Indigeneity can always resonate with the contemporary world. In the sense that both things, modernity as well as customs and traditions, must be seen not as two opposing poles but as a unity that can support each other.
Natasha TonteyAncestral Circuits: Myth, Memory, and the Hybrid World | Natasha Tontey
Natasha Tontey draws deeply from Minahasan cosmology, treating myth, ritual, and ancestral knowledge as evolving frameworks for understanding the present. Rooted in community work and field research, her work blends indigenous perspectives with cyberfeminism, ecological critique, and speculative fiction. Through ritual processions, poetic writing, performance, and video, she constructs nonlinear narratives where time collapses, ancestral chants ripple into imagined futures, and fragments of oral history are woven with pop culture and theology.
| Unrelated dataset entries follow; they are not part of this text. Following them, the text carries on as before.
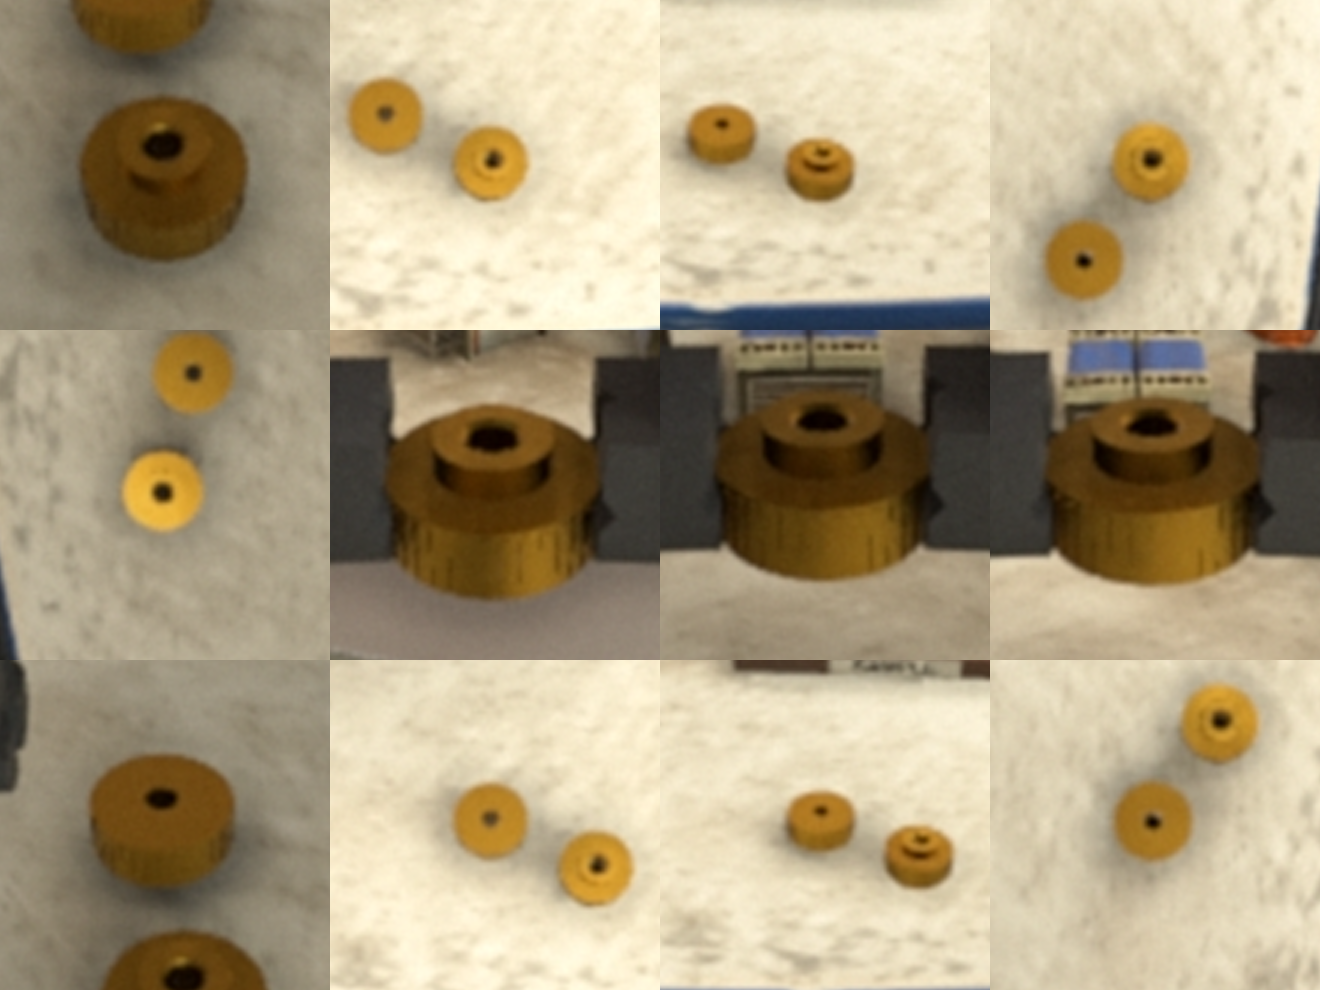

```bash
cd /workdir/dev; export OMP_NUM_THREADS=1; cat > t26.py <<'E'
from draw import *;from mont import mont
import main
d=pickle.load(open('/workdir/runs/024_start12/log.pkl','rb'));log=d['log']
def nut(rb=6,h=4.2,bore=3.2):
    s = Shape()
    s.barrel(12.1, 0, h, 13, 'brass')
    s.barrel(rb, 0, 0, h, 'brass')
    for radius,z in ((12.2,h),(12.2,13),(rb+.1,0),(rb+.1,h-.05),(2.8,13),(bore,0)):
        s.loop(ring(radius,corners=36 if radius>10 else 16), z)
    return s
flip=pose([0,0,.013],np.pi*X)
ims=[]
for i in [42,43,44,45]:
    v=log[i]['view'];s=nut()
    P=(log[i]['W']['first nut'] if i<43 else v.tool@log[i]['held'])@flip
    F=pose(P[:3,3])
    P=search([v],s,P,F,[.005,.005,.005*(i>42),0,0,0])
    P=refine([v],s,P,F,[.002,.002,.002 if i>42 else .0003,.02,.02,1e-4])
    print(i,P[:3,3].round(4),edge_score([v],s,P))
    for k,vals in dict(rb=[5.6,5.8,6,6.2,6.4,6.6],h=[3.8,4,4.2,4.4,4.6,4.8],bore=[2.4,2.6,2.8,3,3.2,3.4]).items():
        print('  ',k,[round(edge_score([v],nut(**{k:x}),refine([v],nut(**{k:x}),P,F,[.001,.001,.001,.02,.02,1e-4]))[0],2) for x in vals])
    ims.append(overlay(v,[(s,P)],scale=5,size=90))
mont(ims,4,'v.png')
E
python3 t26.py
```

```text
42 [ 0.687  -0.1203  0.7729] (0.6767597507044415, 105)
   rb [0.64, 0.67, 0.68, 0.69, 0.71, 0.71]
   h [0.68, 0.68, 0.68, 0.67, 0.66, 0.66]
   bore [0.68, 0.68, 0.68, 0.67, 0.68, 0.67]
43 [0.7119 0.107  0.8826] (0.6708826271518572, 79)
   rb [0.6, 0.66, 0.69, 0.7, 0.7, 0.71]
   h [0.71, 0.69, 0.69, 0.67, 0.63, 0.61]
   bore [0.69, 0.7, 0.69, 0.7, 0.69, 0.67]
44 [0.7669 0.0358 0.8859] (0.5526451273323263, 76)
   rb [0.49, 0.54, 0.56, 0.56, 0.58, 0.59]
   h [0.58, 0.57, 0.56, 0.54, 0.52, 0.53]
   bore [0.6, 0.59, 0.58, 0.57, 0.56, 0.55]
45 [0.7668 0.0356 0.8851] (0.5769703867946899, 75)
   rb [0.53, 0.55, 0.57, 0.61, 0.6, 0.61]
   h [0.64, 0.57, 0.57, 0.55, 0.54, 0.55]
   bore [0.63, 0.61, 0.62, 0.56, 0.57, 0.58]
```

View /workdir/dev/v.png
Working across sensory media, she transforms ritual and memory into acts of resistance, positioning her work as a dialogue between ancient cosmologies and the digital present. It is a form of pilgrimage, a conscious return to ancestral roots and an exploration of identity shaped by displacement, colonialism, and hybridity. She invites audiences to reconsider their relationships with land, technology, and the unseen, proposing that Indigenous knowledge systems can guide new futures rooted in solidarity, care, and imaginative possibility.


Your work often draws from Minahasan cosmology and indigenous practices. How does it guide your approach to storytelling and world-building? How do these shape your understanding of the present?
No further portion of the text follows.